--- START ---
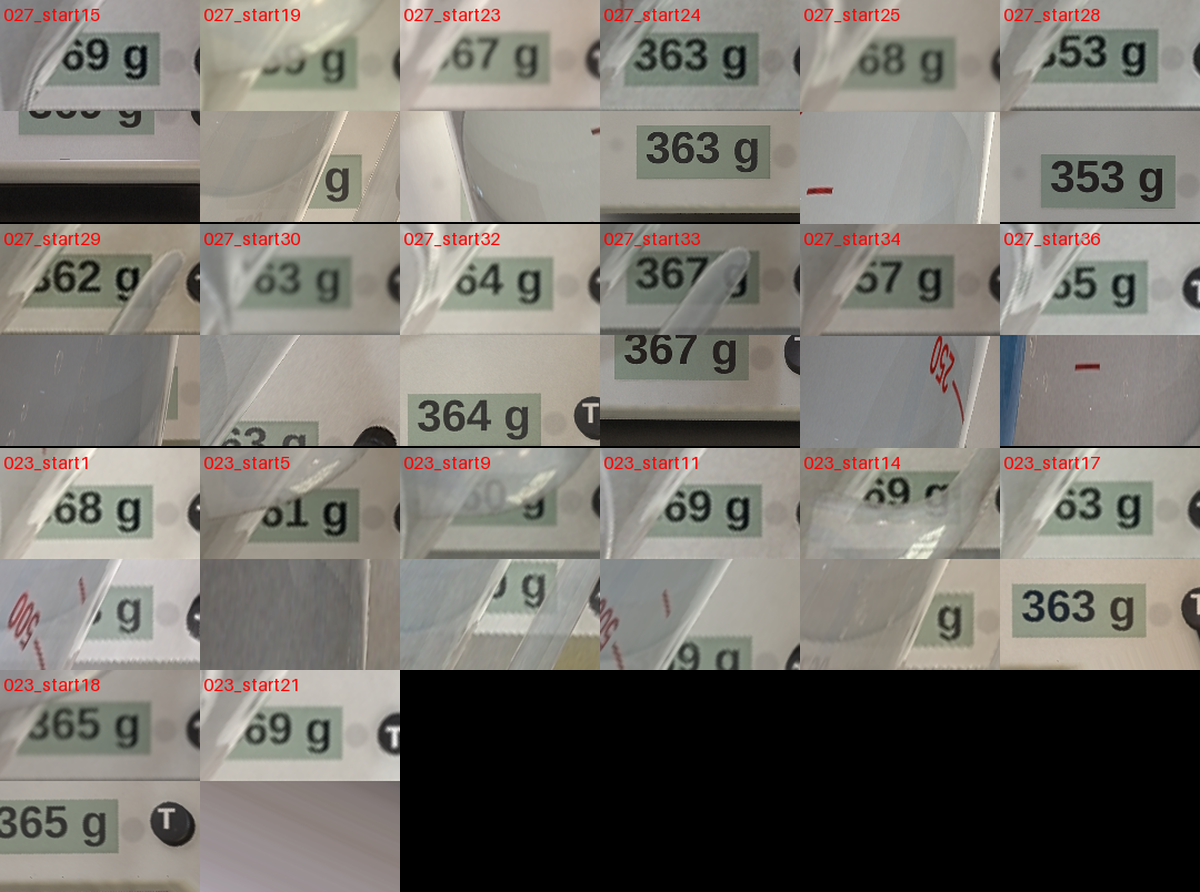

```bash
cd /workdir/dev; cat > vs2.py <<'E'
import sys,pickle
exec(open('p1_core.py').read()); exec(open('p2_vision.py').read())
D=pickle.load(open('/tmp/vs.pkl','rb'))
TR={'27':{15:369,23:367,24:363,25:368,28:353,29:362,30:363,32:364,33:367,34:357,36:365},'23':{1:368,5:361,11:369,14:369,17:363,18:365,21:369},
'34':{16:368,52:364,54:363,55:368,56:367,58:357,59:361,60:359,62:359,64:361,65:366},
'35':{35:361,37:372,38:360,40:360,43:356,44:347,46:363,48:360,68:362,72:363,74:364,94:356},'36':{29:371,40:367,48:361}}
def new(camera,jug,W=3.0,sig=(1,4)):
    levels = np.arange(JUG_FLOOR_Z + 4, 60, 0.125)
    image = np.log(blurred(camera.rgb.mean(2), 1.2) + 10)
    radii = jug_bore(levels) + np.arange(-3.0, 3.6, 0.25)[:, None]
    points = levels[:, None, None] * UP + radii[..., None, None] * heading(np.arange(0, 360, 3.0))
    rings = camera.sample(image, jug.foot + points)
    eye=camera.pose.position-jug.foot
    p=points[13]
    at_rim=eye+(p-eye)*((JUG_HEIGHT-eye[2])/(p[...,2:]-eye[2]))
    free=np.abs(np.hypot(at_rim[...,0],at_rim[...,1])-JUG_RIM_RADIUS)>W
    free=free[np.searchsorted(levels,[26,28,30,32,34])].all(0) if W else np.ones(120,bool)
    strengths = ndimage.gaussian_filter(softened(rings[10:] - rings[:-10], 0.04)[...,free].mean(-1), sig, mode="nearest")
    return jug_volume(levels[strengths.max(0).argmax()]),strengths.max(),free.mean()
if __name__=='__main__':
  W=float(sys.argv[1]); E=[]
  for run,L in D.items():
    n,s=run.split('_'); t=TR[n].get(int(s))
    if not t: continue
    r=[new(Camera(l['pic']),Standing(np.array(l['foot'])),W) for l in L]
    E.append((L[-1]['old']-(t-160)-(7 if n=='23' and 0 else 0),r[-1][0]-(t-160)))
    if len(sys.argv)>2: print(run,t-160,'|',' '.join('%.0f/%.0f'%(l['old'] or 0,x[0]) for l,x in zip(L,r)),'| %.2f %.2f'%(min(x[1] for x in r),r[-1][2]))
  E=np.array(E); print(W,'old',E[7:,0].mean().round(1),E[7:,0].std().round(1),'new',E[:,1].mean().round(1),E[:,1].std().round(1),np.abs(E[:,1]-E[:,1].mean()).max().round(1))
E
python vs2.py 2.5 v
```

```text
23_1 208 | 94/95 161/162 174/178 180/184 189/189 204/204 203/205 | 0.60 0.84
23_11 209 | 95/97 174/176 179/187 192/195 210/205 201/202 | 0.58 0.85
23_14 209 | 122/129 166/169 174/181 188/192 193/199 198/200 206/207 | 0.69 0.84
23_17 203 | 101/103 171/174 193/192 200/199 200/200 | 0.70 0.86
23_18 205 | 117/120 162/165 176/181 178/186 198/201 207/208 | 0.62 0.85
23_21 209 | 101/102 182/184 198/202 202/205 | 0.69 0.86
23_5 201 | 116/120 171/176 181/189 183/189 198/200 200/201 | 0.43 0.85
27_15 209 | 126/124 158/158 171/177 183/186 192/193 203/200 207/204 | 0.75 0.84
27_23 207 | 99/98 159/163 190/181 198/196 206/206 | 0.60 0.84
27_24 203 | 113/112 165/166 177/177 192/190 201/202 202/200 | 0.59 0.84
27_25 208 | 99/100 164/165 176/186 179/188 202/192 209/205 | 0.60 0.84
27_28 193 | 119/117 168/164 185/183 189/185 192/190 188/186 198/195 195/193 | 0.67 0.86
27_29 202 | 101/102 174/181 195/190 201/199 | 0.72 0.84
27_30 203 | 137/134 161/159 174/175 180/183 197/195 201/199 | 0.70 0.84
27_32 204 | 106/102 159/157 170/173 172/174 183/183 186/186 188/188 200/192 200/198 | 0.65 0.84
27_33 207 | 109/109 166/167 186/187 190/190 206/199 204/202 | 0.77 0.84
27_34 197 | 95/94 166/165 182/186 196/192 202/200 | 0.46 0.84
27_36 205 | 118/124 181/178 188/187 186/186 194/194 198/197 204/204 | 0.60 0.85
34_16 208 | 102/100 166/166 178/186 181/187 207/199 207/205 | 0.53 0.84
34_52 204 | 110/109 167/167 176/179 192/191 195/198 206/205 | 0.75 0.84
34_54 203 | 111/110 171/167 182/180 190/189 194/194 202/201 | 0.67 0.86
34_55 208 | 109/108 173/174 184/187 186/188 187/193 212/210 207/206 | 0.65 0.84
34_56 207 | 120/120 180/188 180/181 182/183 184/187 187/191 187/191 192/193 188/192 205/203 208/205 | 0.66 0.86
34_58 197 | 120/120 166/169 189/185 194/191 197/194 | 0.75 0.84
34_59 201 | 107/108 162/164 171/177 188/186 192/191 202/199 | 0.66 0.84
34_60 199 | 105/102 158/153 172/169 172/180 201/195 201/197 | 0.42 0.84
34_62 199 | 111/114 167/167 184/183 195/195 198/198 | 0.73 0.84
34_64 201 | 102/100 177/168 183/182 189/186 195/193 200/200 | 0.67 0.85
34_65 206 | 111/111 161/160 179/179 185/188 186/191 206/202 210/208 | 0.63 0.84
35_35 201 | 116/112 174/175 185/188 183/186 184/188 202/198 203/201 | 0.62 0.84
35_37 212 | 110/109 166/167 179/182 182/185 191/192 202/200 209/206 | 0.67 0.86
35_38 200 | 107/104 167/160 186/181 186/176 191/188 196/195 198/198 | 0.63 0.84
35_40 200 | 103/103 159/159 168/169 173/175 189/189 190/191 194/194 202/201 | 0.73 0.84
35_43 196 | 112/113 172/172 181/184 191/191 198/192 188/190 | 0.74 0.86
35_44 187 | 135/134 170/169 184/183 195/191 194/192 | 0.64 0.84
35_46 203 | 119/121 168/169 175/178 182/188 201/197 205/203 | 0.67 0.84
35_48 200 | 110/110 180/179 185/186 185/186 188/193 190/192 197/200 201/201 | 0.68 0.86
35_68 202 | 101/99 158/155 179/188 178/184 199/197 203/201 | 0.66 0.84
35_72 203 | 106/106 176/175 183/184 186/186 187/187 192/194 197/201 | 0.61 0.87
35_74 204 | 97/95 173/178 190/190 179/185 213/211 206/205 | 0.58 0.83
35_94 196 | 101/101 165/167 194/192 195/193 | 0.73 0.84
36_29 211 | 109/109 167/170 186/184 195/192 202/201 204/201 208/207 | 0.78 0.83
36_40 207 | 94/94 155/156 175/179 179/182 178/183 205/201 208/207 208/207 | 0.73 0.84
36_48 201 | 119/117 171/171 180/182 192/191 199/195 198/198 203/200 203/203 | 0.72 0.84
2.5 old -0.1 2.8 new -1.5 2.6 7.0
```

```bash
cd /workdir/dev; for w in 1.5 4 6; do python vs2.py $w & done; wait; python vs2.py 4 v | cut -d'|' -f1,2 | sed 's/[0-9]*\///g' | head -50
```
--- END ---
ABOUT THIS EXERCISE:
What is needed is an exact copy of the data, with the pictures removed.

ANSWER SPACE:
```bash
cd /workdir/dev; cat > vs2.py <<'E'
import sys,pickle
exec(open('p1_core.py').read()); exec(open('p2_vision.py').read())
D=pickle.load(open('/tmp/vs.pkl','rb'))
TR={'27':{15:369,23:367,24:363,25:368,28:353,29:362,30:363,32:364,33:367,34:357,36:365},'23':{1:368,5:361,11:369,14:369,17:363,18:365,21:369},
'34':{16:368,52:364,54:363,55:368,56:367,58:357,59:361,60:359,62:359,64:361,65:366},
'35':{35:361,37:372,38:360,40:360,43:356,44:347,46:363,48:360,68:362,72:363,74:364,94:356},'36':{29:371,40:367,48:361}}
def new(camera,jug,W=3.0,sig=(1,4)):
    levels = np.arange(JUG_FLOOR_Z + 4, 60, 0.125)
    image = np.log(blurred(camera.rgb.mean(2), 1.2) + 10)
    radii = jug_bore(levels) + np.arange(-3.0, 3.6, 0.25)[:, None]
    points = levels[:, None, None] * UP + radii[..., None, None] * heading(np.arange(0, 360, 3.0))
    rings = camera.sample(image, jug.foot + points)
    eye=camera.pose.position-jug.foot
    p=points[13]
    at_rim=eye+(p-eye)*((JUG_HEIGHT-eye[2])/(p[...,2:]-eye[2]))
    free=np.abs(np.hypot(at_rim[...,0],at_rim[...,1])-JUG_RIM_RADIUS)>W
    free=free[np.searchsorted(levels,[26,28,30,32,34])].all(0) if W else np.ones(120,bool)
    strengths = ndimage.gaussian_filter(softened(rings[10:] - rings[:-10], 0.04)[...,free].mean(-1), sig, mode="nearest")
    return jug_volume(levels[strengths.max(0).argmax()]),strengths.max(),free.mean()
if __name__=='__main__':
  W=float(sys.argv[1]); E=[]
  for run,L in D.items():
    n,s=run.split('_'); t=TR[n].get(int(s))
    if not t: continue
    r=[new(Camera(l['pic']),Standing(np.array(l['foot'])),W) for l in L]
    E.append((L[-1]['old']-(t-160)-(7 if n=='23' and 0 else 0),r[-1][0]-(t-160)))
    if len(sys.argv)>2: print(run,t-160,'|',' '.join('%.0f/%.0f'%(l['old'] or 0,x[0]) for l,x in zip(L,r)),'| %.2f %.2f'%(min(x[1] for x in r),r[-1][2]))
  E=np.array(E); print(W,'old',E[7:,0].mean().round(1),E[7:,0].std().round(1),'new',E[:,1].mean().round(1),E[:,1].std().round(1),np.abs(E[:,1]-E[:,1].mean()).max().round(1))
E
python vs2.py 2.5 v
```

```text
23_1 208 | 94/95 161/162 174/178 180/184 189/189 204/204 203/205 | 0.60 0.84
23_11 209 | 95/97 174/176 179/187 192/195 210/205 201/202 | 0.58 0.85
23_14 209 | 122/129 166/169 174/181 188/192 193/199 198/200 206/207 | 0.69 0.84
23_17 203 | 101/103 171/174 193/192 200/199 200/200 | 0.70 0.86
23_18 205 | 117/120 162/165 176/181 178/186 198/201 207/208 | 0.62 0.85
23_21 209 | 101/102 182/184 198/202 202/205 | 0.69 0.86
23_5 201 | 116/120 171/176 181/189 183/189 198/200 200/201 | 0.43 0.85
27_15 209 | 126/124 158/158 171/177 183/186 192/193 203/200 207/204 | 0.75 0.84
27_23 207 | 99/98 159/163 190/181 198/196 206/206 | 0.60 0.84
27_24 203 | 113/112 165/166 177/177 192/190 201/202 202/200 | 0.59 0.84
27_25 208 | 99/100 164/165 176/186 179/188 202/192 209/205 | 0.60 0.84
27_28 193 | 119/117 168/164 185/183 189/185 192/190 188/186 198/195 195/193 | 0.67 0.86
27_29 202 | 101/102 174/181 195/190 201/199 | 0.72 0.84
27_30 203 | 137/134 161/159 174/175 180/183 197/195 201/199 | 0.70 0.84
27_32 204 | 106/102 159/157 170/173 172/174 183/183 186/186 188/188 200/192 200/198 | 0.65 0.84
27_33 207 | 109/109 166/167 186/187 190/190 206/199 204/202 | 0.77 0.84
27_34 197 | 95/94 166/165 182/186 196/192 202/200 | 0.46 0.84
27_36 205 | 118/124 181/178 188/187 186/186 194/194 198/197 204/204 | 0.60 0.85
34_16 208 | 102/100 166/166 178/186 181/187 207/199 207/205 | 0.53 0.84
34_52 204 | 110/109 167/167 176/179 192/191 195/198 206/205 | 0.75 0.84
34_54 203 | 111/110 171/167 182/180 190/189 194/194 202/201 | 0.67 0.86
34_55 208 | 109/108 173/174 184/187 186/188 187/193 212/210 207/206 | 0.65 0.84
34_56 207 | 120/120 180/188 180/181 182/183 184/187 187/191 187/191 192/193 188/192 205/203 208/205 | 0.66 0.86
34_58 197 | 120/120 166/169 189/185 194/191 197/194 | 0.75 0.84
34_59 201 | 107/108 162/164 171/177 188/186 192/191 202/199 | 0.66 0.84
34_60 199 | 105/102 158/153 172/169 172/180 201/195 201/197 | 0.42 0.84
34_62 199 | 111/114 167/167 184/183 195/195 198/198 | 0.73 0.84
34_64 201 | 102/100 177/168 183/182 189/186 195/193 200/200 | 0.67 0.85
34_65 206 | 111/111 161/160 179/179 185/188 186/191 206/202 210/208 | 0.63 0.84
35_35 201 | 116/112 174/175 185/188 183/186 184/188 202/198 203/201 | 0.62 0.84
35_37 212 | 110/109 166/167 179/182 182/185 191/192 202/200 209/206 | 0.67 0.86
35_38 200 | 107/104 167/160 186/181 186/176 191/188 196/195 198/198 | 0.63 0.84
35_40 200 | 103/103 159/159 168/169 173/175 189/189 190/191 194/194 202/201 | 0.73 0.84
35_43 196 | 112/113 172/172 181/184 191/191 198/192 188/190 | 0.74 0.86
35_44 187 | 135/134 170/169 184/183 195/191 194/192 | 0.64 0.84
35_46 203 | 119/121 168/169 175/178 182/188 201/197 205/203 | 0.67 0.84
35_48 200 | 110/110 180/179 185/186 185/186 188/193 190/192 197/200 201/201 | 0.68 0.86
35_68 202 | 101/99 158/155 179/188 178/184 199/197 203/201 | 0.66 0.84
35_72 203 | 106/106 176/175 183/184 186/186 187/187 192/194 197/201 | 0.61 0.87
35_74 204 | 97/95 173/178 190/190 179/185 213/211 206/205 | 0.58 0.83
35_94 196 | 101/101 165/167 194/192 195/193 | 0.73 0.84
36_29 211 | 109/109 167/170 186/184 195/192 202/201 204/201 208/207 | 0.78 0.83
36_40 207 | 94/94 155/156 175/179 179/182 178/183 205/201 208/207 208/207 | 0.73 0.84
36_48 201 | 119/117 171/171 180/182 192/191 199/195 198/198 203/200 203/203 | 0.72 0.84
2.5 old -0.1 2.8 new -1.5 2.6 7.0
```

```bash
cd /workdir/dev; for w in 1.5 4 6; do python vs2.py $w & done; wait; python vs2.py 4 v | cut -d'|' -f1,2 | sed 's/[0-9]*\///g' | head -50
```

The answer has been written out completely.